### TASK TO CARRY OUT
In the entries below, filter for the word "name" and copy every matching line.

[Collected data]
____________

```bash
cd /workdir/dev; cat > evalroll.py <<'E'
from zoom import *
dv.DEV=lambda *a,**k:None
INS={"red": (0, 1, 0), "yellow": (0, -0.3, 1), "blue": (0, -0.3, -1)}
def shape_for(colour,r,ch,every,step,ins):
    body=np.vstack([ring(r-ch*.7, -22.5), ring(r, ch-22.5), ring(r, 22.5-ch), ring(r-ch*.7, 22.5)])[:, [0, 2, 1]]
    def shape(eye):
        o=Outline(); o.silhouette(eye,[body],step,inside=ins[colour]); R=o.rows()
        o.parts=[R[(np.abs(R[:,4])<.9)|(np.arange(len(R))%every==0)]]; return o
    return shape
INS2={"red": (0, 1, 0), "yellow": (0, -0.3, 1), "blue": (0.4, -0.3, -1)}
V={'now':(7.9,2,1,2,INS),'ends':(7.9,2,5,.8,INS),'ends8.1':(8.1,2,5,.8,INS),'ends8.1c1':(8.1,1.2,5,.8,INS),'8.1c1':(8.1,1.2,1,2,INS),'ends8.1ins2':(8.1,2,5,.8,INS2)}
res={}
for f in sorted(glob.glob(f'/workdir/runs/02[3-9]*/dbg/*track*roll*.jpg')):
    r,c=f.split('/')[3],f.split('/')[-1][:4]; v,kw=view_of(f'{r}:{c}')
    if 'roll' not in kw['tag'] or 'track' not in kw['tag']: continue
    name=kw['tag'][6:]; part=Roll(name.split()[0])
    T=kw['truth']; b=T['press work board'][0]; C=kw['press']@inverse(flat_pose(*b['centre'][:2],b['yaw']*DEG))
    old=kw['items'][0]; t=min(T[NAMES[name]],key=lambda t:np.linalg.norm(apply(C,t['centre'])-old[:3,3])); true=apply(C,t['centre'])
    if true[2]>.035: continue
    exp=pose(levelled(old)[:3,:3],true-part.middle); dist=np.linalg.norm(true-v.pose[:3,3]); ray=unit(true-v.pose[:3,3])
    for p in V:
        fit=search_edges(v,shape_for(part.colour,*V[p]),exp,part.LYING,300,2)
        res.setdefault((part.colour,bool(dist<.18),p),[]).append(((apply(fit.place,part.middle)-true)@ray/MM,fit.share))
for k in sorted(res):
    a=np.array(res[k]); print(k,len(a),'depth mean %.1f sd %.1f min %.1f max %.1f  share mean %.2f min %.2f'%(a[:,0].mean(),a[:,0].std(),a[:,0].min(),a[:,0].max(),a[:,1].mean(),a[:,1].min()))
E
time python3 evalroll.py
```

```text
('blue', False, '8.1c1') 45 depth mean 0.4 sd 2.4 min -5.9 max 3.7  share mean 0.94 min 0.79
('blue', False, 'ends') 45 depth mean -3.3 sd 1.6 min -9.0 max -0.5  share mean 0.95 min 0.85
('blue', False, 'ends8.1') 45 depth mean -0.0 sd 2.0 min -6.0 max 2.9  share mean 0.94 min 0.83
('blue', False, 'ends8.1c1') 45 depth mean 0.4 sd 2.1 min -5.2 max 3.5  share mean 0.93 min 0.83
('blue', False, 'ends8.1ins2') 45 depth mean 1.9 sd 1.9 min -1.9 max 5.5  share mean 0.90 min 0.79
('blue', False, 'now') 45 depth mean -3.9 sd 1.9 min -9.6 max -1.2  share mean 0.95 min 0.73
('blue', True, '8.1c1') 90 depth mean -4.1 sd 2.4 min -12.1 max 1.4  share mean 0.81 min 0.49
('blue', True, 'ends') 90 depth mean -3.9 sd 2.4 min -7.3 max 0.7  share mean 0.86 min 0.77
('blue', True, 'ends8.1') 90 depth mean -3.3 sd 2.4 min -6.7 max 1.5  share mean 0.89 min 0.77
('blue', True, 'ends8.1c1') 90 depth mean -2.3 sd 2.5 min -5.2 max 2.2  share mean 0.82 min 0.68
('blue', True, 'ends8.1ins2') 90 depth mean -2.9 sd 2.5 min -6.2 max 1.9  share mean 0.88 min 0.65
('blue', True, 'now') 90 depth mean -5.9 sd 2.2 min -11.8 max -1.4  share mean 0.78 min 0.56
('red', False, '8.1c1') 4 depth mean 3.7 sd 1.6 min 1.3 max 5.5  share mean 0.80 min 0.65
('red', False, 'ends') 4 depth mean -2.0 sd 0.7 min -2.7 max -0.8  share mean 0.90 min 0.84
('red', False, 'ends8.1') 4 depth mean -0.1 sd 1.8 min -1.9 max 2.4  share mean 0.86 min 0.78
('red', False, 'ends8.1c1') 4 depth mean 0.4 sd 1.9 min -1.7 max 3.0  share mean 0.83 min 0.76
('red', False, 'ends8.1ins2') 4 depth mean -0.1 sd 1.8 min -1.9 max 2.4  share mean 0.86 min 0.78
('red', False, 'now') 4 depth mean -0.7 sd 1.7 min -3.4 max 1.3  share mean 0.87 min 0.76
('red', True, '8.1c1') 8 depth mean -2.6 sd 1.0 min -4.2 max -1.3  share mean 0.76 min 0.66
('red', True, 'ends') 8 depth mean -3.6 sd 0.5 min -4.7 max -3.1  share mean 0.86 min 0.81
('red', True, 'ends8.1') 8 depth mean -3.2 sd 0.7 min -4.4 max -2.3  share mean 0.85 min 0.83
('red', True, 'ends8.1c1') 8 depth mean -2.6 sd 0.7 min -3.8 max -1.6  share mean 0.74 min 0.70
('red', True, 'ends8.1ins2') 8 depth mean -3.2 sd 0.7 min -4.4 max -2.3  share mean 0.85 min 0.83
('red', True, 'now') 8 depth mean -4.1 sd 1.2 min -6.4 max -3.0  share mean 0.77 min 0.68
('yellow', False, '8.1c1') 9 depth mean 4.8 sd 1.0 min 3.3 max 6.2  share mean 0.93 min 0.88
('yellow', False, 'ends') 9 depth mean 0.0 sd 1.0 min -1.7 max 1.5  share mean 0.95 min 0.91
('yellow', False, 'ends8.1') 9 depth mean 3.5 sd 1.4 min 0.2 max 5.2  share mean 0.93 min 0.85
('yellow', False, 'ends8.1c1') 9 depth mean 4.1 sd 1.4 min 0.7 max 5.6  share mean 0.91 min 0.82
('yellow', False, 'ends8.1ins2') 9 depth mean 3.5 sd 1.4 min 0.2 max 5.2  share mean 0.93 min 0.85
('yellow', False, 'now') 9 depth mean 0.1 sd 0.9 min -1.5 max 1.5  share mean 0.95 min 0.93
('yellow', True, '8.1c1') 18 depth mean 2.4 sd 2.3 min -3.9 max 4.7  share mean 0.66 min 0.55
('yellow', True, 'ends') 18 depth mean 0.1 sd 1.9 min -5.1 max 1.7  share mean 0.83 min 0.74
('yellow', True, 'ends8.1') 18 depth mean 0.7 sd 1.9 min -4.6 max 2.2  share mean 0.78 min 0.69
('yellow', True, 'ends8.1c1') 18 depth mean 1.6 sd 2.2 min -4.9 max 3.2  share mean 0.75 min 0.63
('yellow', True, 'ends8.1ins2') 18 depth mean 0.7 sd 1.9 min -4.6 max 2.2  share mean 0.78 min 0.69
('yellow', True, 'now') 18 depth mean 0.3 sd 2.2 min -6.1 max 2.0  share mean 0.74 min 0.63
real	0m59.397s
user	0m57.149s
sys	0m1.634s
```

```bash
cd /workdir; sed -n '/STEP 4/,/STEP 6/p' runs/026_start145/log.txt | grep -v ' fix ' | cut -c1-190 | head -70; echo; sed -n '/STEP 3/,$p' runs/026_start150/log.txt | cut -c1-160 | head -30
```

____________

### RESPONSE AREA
    name=kw['tag'][6:]; part=Roll(name.split()[0])
    old=kw['items'][0]; t=min(T[NAMES[name]],key=lambda t:np.linalg.norm(apply(C,t['centre'])-old[:3,3])); true=apply(C,t['centre'])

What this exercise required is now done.